社長室の銅版画の作品群のなかに、踊るフラガールが大きく写し出されたポスターがある。震災後、ハワイアンズから営業再開に向けた思いを発信したものだ。

「私たちは、元気です。笑顔です。10月中の営業再開を目指して、一丸となって努力しています。地元の皆様と、そして日本中の皆様とのきずなに支えられて。」

ポスターに綴られた文は、フラガールたちで考えたもの。井上は言う。

「あれほどの被害を受けても、お涙頂戴の被害者意識に陥ることなく、自分の足で立つんだという気持ちを持っていた彼女たちは本当に立派です。だから私も、自分の持っているものを全部あげようという気持ちになった。この土地には自主独立の精神が息づいている。私の改革が成果を挙げて、会社でそれが発揮できるようになれば、そのまま花を咲かせてもらえばいい。その地盤づくりこそ、今後50年の計のはずなんです」

高度成長期に誕生した東北の「夢の島」は震災を乗り越え、未来に向けて歩き出す。井上の挑戦はこれからが本番だ。

(文中敬称略)

▼知恵で勝負!井上社長の主な改革

(1)接客にハワイらしさを導入――「ALOHA!(アロハ!)」の挨拶と、到着した客へのウエルカムスタイルを徹底。

(2)女性の管理職登用――顧客目線に近い女性社員を登用し、改革・改善提案をしてもらうことで会社や組織を変える力に。

(3)バス客へのサービス向上――首都圏発の無料送迎バス(宿泊者専用)の路線拡大(1日4便→11便)で来場拡大。チェックイン開始時間を早め、到着客を待たせずホテルへ案内する。

(4)フラガールショーのクオリティアップ――プロジェクションマッピング(映写機器)の設備を導入、ダイナミックでストーリー性のあるステージ演出が可能に。

 

(5)フラガールコンテンツの積極活用――解説付きパンフレット、精巧なフラガールフィギュア、フラガールショーDVD、ゆるキャラCoCoネェさんなどを作成。過去のフラガールのアーカイブ作成にも取り組む。

(6)清掃スタッフの地位向上――清掃スタッフの名称を「アロハエンジェル」とし、制服もアロハ柄のデザインに変更。

(7)フラガールOGの再雇用制度――平均10年で引退していたフラガールの再雇用制度「OHANA」制度を創設。元ダンサーの知識やホスピタリティを、顧客サービス向上に活用する。

再雇用制度で働く元フラガール。

(8)社内改革の仕組みづくり――社内改革の実行部隊として業務改革室を設置。

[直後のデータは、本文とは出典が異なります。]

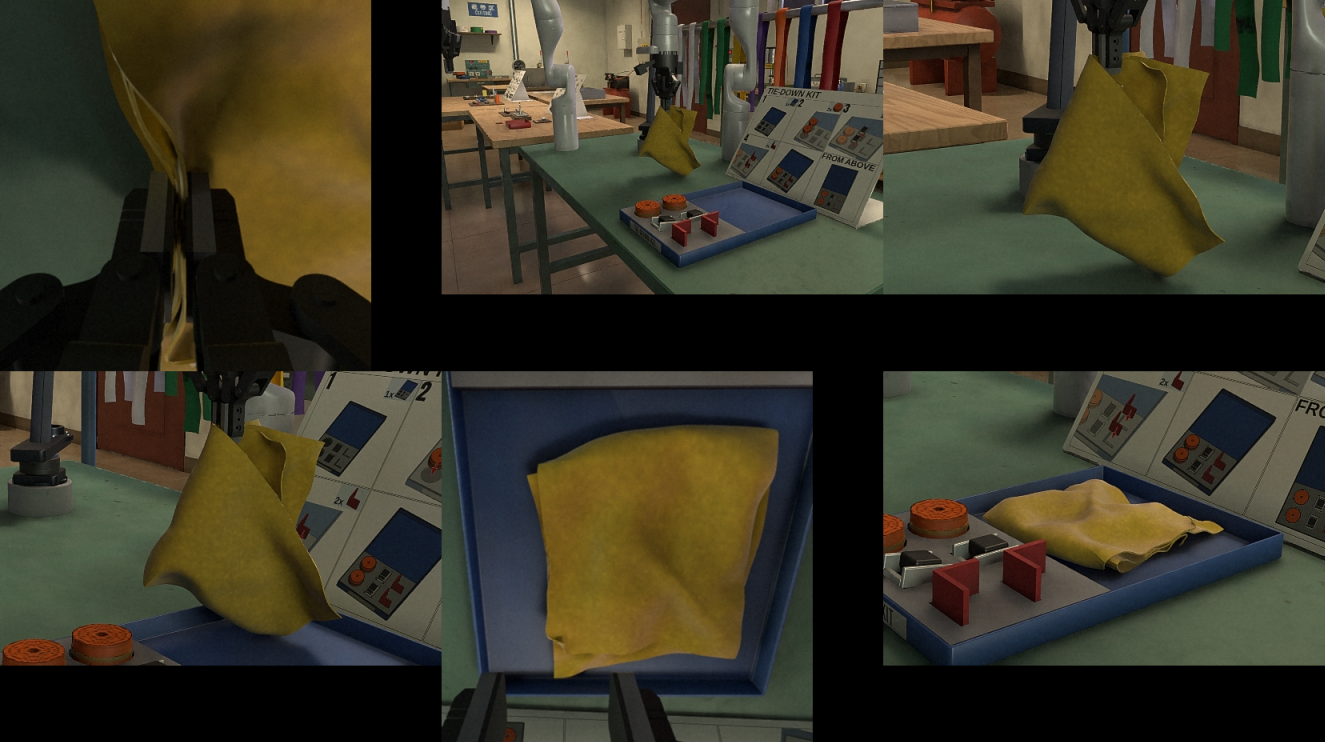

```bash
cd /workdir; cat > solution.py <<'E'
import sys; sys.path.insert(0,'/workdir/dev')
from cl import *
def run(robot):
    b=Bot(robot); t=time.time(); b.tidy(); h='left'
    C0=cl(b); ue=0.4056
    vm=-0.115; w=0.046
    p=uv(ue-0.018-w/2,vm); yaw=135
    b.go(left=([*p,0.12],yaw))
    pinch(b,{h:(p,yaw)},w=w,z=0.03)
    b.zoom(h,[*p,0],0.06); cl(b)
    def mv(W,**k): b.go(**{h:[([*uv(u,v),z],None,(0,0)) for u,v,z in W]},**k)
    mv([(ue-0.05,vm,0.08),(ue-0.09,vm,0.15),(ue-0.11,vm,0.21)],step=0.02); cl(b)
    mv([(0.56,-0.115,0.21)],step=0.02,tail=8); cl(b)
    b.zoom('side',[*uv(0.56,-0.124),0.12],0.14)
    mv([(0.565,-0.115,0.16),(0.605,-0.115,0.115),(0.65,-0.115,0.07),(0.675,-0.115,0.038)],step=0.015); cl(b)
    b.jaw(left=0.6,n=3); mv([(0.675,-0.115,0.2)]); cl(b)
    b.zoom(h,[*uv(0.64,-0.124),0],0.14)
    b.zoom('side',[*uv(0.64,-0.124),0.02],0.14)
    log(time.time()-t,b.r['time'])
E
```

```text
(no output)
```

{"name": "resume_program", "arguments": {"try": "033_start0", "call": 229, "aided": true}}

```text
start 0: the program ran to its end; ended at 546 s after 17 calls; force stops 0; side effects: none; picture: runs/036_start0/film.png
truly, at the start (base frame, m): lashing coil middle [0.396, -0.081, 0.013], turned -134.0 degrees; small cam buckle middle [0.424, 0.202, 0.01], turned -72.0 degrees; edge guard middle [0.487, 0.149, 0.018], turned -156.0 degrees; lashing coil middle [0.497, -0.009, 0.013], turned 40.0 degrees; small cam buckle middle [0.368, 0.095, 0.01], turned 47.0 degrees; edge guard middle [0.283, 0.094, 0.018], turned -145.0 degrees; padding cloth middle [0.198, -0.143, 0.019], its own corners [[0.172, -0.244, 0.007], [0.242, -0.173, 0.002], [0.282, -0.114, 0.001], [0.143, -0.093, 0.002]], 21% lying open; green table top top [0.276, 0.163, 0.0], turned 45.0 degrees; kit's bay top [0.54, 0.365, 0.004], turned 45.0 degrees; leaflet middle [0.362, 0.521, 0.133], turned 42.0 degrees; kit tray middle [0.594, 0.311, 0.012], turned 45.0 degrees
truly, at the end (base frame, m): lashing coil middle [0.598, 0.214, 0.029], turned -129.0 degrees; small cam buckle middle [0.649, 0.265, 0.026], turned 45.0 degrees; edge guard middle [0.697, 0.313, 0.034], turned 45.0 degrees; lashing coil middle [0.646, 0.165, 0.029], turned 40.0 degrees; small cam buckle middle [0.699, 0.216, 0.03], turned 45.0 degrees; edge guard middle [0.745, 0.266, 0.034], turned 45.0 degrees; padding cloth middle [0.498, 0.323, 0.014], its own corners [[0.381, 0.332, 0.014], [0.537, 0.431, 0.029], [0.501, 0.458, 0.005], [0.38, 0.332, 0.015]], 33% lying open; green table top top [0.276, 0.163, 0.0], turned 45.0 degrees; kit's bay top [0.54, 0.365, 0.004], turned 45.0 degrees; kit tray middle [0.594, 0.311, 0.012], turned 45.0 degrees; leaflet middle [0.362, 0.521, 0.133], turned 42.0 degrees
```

同時に総務部内の人事課を独立させて人事部を新設し、業務改革室長に人事部長を兼任させる。

 
常磐興産相談役 斎藤一彦
1945年、福島県いわき市生まれ。68年中央大学法学部卒業、常磐湯本温泉観光(現常磐興産)入社。94年ホテルハワイアンズ総支配人。2002年、代表取締役社長就任。11年、東日本大震災で大被害を受け休業を余儀なくされるも、翌年2月に全面再開させる。13年会長、15年相談役。
 
常磐興産代表取締役社長 井上直美
1950年、東京都生まれ。74年東京大学経済学部を卒業、富士銀行(現みずほ銀行)入行。2005年同行常務執行役員、07年同常務取締役、08年みずほ情報総研専務取締役、10年同社長就任。13年、常磐興産に顧問として入社、同年6月同社代表取締役社長就任。